アフターコロナの代替投資先として仮想通貨(暗号資産)ビットコイン(BTC)にどのくらいポテンシャルがあるのか?

マネックス仮想通貨研究所所長を務める大槻奈那氏が5月28日に最新のレポートを発表し、「当面、上昇トレンドが持続できる」と予想した。

機関投資家と新興国から追い風

1つ目の理由は、機関投資家から手元資金の一部が仮想通貨に流入している点だ。大槻氏は今年の1-3月期に米仮想通貨運用会社グレイスケールに前期比2倍となる5.0億ドルの資金が流入したと指摘。「1.6億ドルが新規の投資家の資金とのことで、機関投資家のすそ野が広がっていることを示している」と解説した。

また、「強力な金融緩和で実質金利の急落」が見込まれている中、「債券など金利物の投資妙味が失せ、金や暗号資産の魅力が相対的に上昇する」と指摘。

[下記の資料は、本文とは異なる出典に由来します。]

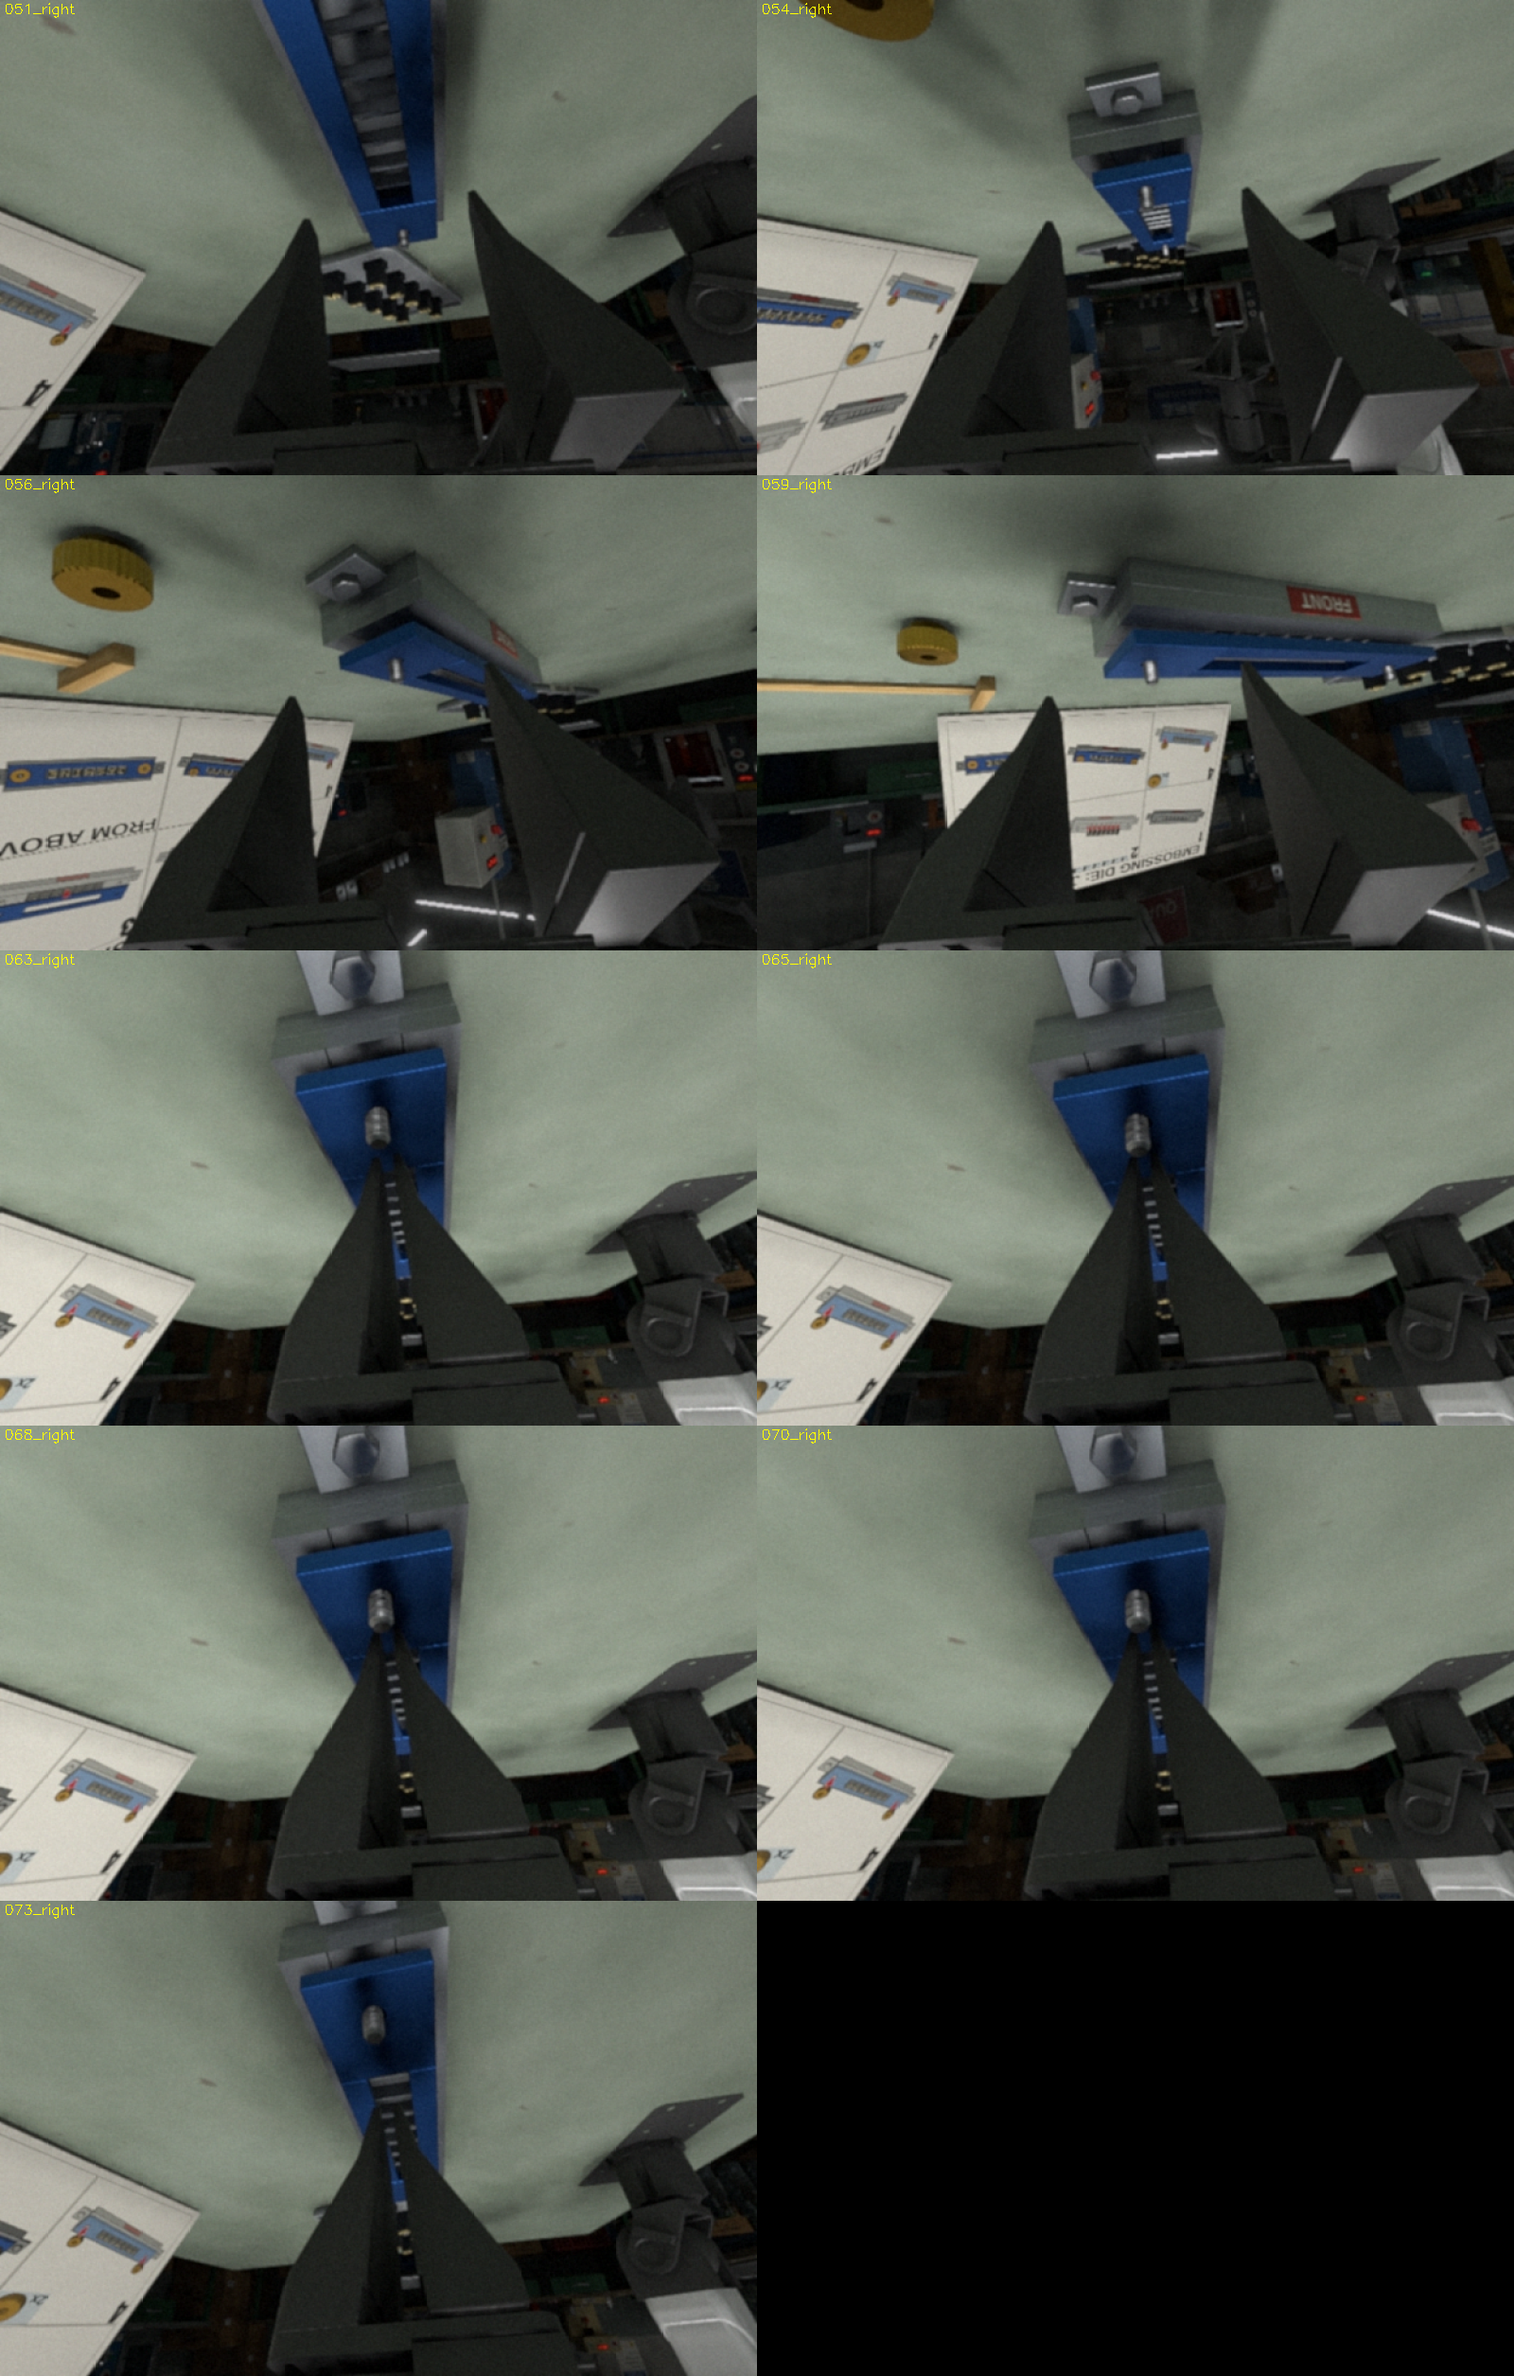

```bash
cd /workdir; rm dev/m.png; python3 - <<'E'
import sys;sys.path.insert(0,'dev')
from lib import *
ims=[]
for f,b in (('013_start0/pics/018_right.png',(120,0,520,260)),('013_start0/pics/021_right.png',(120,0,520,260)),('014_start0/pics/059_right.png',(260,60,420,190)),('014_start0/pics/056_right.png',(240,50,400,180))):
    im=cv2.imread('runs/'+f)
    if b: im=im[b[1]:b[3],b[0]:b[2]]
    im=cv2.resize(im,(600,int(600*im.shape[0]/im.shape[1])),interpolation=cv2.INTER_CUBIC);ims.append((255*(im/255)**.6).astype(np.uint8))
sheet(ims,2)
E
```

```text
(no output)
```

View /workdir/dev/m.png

「ビットコインは黎明期でもあり、金価格ほど明確な関係は見られないが、今後は、実質金利に対して金と似た反応が見られる可能性がある」と伝えた。

大槻氏は、アルゼンチンや南アフリカなど新興国で自国通貨安に対するリスク回避手段として仮想通貨投資が活発になっている点にも注目している。

ステーブルコインで「連想買い」も

さらに大槻氏は、中国人民銀行のデジタル銀行などステーブルコインの開発が着々と進んでいることについて、「ビットコインなど既存の暗号資産の価格と直接リンクすることはない」としつつも、「デジタル通貨の保有者が、一時的な投資先として暗号資産を選ぶ」可能性があるほか「そうした連想から既存の暗号資産が買われる可能性はあるだろう」とみている。

このほか、今月のビットコイン半減期による供給抑制効果も追い風になるとみている。

一方、大槻氏は、リスク要因について「ロシアで暗号資産による決済が禁止」や「ブラジルでは暗号資産売買の利益の税制が強化され、小規模な取引所が閉鎖された」こと、3月の暴落時にビットメックスの取引が一時停止したことなど依然としてセキュリティ面での課題があることを指摘している。